I am blessed to live gazing every day into eternity from its threshold. When I become angry with a friend or hurt someone for whom I care, I am acutely aware that I may not have the luxury of time to wait to repair the rift or apply balm to the injury. I know altogether too well that each sunrise and sunset is precious. I cherish the snowflakes as they dance in the cold winter air and I watch in wonder as a butterfly flutters on the soft spring breezes. The rain falling on my skin or the sun’s warmth on my face is different now than they were seven years ago. I enjoy them. I stop and notice them. My children’s laughter so fills my heart with joy that I am nearly always moved to tears. I no longer worry about how things might appear, and I take chances I may not have taken in the past. I say things . . . do things that other people – people who don’t have a cancer living inside them trying to kill them – will either delay or not say or do at all for fear of feeling foolish. I don’t care about that anymore. I feel things more intensely, cherish people more deeply, know the futility of “things” and the incalculable value of a simple smile or hug. Having cancer, living with cancer, allows me to remember that I am alive and what a precious gift each moment of my life is.

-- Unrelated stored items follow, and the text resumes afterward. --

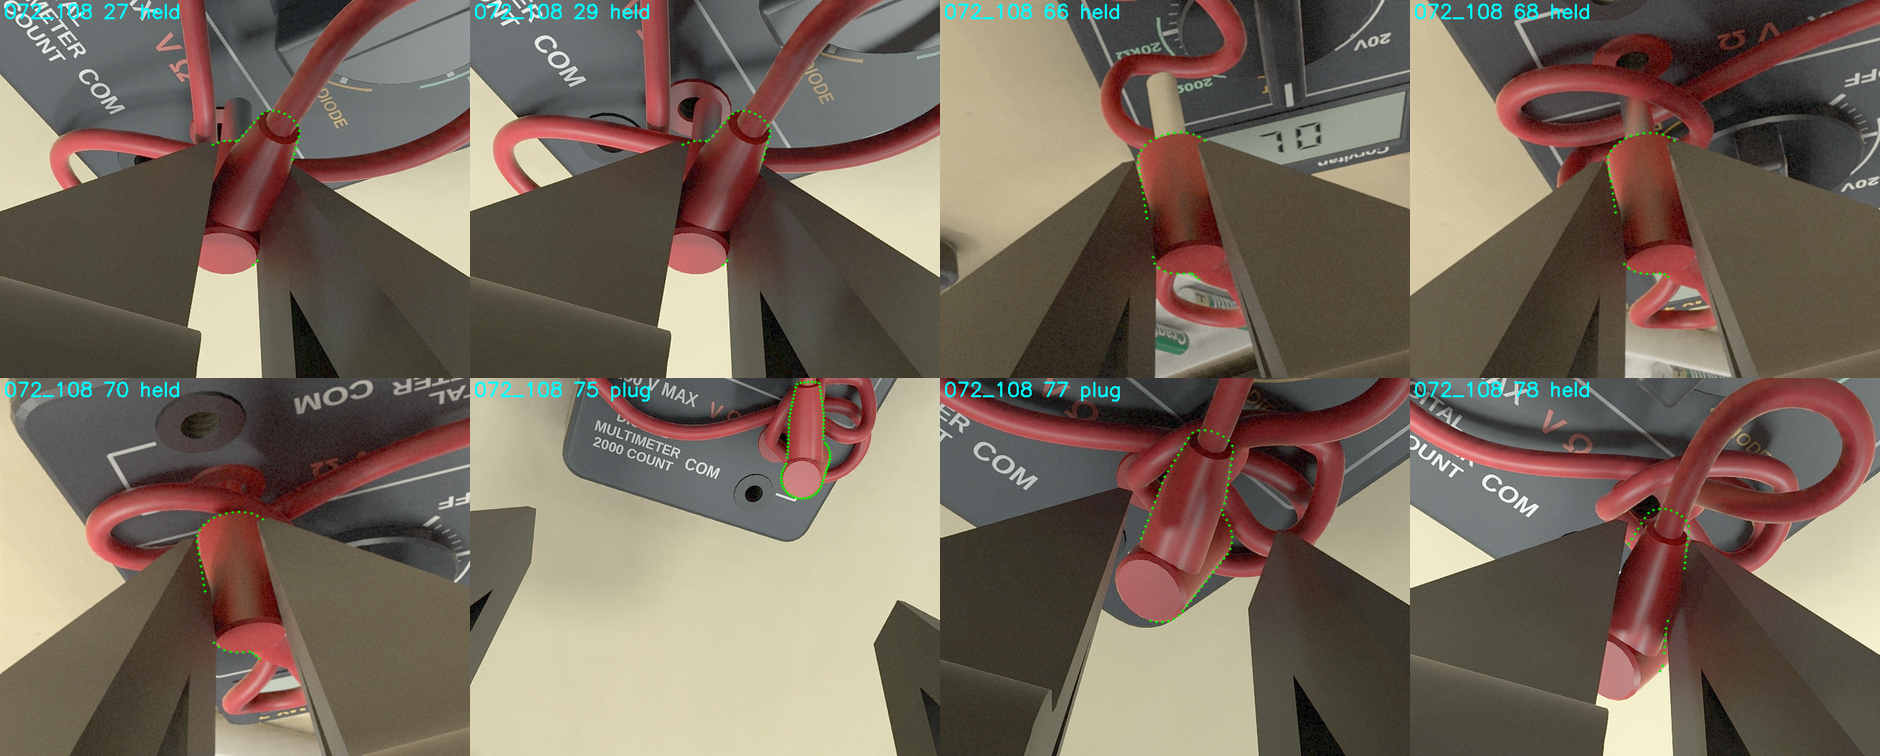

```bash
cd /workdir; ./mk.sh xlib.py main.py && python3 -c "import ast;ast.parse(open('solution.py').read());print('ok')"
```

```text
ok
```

It’s sad, really. I mean, even if I didn’t have the cancer, I was not quite yet 40 when a stroke took part of my vision and made simply remembering things an enormous challenge. Those tiny emboli that showered my brain could easily have ended my life that day. What would I have wished I had said or done? What lives would I have wished I had touched? It’s sad because not one of us knows what the next hour might bring, let alone if we’ll have a tomorrow on this earth. I have been given an incredible, amazing, wonderful gift with this belly full of tumors with which I live and hope to someday defeat. And I’ve realized that having a 22” waist is nice, but not if it means I am not here to enjoy it. So I don’t mind my “pregnant” belly, as long as I can still laugh and love, walk and run and swim and dance. As long as I still have time to watch my boys and the other children in my life who I dearly love grow and learn and experience this wonderful life, and have the opportunity to influence them. As long as I can still hope for and dream of knowing that once in a lifetime love – that someday I will look into the eyes of my future husband and see my best friend, my lover, my life partner, the one who makes me better because he loves me and shares his life with me. As long as I can imagine what my grandchildren will look like and be like, and as long as I can hope to be here to hold each one as they are born into this incredible world.

No, my big old belly is a small price to pay for the intensity with which I experience life. God has given me a great gift. And when He finally heals me, when He finally gives me that waist someday, I pray that I never lose the lessons this cancer has taught me. I pray that I never stop gazing from the threshold of eternity so I might always remember the value of each moment of this life. May God bless every one of you, and may you not need the “blessing” of a cancer to bring you to the realization of what is important, what has value, what a miracle this thing is that we call life.